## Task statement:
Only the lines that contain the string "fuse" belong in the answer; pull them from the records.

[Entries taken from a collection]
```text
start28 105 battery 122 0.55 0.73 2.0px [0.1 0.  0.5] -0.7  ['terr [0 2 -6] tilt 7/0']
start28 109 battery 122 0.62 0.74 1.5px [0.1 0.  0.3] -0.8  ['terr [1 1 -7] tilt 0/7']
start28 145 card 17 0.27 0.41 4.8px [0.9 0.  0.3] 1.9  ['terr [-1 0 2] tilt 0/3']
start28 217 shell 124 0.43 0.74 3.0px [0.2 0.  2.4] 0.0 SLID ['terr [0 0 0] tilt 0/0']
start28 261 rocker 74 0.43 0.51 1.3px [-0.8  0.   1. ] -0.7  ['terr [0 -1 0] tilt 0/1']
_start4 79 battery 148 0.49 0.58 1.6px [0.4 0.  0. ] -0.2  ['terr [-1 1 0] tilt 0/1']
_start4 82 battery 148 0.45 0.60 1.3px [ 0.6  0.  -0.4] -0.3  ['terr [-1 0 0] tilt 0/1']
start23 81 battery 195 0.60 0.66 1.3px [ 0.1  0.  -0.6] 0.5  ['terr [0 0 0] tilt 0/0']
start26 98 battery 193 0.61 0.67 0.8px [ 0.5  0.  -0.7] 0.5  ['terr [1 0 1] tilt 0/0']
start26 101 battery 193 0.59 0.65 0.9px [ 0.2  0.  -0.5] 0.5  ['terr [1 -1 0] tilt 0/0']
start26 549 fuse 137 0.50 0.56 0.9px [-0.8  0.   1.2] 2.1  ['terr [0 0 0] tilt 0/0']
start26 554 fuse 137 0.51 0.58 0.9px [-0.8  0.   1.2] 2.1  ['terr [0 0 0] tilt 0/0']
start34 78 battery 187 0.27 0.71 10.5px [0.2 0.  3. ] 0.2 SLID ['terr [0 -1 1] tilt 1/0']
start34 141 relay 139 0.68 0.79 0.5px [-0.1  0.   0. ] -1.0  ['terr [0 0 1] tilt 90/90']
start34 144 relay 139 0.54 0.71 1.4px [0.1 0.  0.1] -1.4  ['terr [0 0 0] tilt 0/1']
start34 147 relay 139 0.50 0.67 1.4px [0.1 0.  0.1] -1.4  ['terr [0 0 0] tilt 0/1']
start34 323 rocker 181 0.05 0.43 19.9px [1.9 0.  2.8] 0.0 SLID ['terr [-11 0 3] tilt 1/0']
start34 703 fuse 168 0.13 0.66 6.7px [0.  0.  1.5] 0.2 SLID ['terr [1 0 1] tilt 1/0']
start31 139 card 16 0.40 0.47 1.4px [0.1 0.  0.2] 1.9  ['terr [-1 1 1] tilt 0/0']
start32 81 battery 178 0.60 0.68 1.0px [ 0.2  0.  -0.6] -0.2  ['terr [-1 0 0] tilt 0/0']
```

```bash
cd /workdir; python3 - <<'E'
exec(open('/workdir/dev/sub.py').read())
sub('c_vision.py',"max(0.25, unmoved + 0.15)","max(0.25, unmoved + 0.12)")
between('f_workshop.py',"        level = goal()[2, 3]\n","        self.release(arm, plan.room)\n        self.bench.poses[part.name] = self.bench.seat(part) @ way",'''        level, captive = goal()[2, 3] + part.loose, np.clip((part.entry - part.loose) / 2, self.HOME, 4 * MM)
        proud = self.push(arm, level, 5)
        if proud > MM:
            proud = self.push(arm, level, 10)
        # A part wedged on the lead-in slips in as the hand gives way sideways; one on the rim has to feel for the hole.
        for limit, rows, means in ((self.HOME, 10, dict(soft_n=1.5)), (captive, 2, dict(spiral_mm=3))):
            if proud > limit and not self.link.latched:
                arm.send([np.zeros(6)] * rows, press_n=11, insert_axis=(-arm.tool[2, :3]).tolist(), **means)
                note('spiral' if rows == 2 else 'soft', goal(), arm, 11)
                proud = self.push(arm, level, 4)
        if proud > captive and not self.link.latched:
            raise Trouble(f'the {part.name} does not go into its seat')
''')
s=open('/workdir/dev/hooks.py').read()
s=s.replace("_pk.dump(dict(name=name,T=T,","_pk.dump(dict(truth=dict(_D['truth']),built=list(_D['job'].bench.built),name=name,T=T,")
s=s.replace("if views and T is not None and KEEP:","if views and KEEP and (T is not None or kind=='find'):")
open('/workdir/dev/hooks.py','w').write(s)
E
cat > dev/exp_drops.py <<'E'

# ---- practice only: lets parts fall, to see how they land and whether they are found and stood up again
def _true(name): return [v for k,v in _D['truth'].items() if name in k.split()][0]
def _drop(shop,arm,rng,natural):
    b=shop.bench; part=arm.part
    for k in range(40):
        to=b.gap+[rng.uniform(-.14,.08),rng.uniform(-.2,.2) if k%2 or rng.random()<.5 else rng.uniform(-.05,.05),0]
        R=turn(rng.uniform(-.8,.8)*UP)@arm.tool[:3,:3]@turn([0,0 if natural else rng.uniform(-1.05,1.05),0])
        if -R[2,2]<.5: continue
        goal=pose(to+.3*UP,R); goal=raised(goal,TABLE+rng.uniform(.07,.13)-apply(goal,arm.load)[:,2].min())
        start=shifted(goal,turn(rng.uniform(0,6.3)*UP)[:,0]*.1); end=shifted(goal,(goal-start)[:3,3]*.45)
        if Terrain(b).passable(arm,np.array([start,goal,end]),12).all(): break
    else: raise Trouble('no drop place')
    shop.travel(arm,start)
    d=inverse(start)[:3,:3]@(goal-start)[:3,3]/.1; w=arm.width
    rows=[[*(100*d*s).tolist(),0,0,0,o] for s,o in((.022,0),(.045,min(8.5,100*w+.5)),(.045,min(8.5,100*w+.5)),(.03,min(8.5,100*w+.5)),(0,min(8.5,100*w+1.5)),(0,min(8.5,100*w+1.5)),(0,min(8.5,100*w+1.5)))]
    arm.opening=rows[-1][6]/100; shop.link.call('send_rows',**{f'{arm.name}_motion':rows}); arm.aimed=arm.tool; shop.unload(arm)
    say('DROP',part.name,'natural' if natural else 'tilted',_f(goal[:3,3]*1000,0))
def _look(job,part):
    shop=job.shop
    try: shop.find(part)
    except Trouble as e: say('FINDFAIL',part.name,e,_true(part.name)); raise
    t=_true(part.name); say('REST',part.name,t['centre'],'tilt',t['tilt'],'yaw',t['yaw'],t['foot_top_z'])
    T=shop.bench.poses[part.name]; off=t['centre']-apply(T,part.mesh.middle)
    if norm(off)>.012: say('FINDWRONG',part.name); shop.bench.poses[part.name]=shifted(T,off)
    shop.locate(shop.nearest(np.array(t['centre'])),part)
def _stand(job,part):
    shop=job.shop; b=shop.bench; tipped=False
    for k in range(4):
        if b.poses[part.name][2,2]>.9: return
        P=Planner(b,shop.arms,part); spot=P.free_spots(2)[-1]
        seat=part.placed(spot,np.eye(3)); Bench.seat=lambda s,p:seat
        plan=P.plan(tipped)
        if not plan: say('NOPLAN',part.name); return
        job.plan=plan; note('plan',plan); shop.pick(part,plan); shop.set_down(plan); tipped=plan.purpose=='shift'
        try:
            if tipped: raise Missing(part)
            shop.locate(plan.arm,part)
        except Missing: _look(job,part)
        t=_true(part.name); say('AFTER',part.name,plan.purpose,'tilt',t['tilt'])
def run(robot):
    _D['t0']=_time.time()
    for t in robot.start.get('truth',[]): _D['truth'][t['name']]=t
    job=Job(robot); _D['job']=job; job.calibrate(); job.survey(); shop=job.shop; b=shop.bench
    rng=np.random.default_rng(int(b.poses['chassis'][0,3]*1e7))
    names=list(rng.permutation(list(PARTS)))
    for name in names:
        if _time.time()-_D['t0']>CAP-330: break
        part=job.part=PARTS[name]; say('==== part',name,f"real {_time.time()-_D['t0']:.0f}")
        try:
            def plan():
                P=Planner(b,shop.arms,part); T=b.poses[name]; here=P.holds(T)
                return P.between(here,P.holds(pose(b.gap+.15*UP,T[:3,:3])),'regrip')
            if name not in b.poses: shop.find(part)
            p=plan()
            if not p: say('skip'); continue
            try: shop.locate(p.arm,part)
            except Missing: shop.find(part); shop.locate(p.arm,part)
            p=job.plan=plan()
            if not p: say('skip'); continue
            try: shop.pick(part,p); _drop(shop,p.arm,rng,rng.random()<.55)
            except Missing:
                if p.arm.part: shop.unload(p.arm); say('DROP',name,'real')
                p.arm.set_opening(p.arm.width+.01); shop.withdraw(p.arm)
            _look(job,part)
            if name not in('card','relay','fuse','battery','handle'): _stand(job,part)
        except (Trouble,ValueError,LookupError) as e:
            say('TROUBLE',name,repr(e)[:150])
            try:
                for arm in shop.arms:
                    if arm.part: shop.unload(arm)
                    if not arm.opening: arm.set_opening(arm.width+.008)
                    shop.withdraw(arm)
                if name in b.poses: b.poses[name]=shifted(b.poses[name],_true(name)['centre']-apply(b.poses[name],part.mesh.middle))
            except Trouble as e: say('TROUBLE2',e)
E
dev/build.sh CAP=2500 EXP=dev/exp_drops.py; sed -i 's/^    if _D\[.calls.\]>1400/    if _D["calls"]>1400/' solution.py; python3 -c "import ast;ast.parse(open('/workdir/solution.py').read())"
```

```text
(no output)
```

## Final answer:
start26 549 fuse 137 0.50 0.56 0.9px [-0.8  0.   1.2] 2.1  ['terr [0 0 0] tilt 0/0']
start26 554 fuse 137 0.51 0.58 0.9px [-0.8  0.   1.2] 2.1  ['terr [0 0 0] tilt 0/0']
start34 703 fuse 168 0.13 0.66 6.7px [0.  0.  1.5] 0.2 SLID ['terr [1 0 1] tilt 1/0']
            if name not in('card','relay','fuse','battery','handle'): _stand(job,part)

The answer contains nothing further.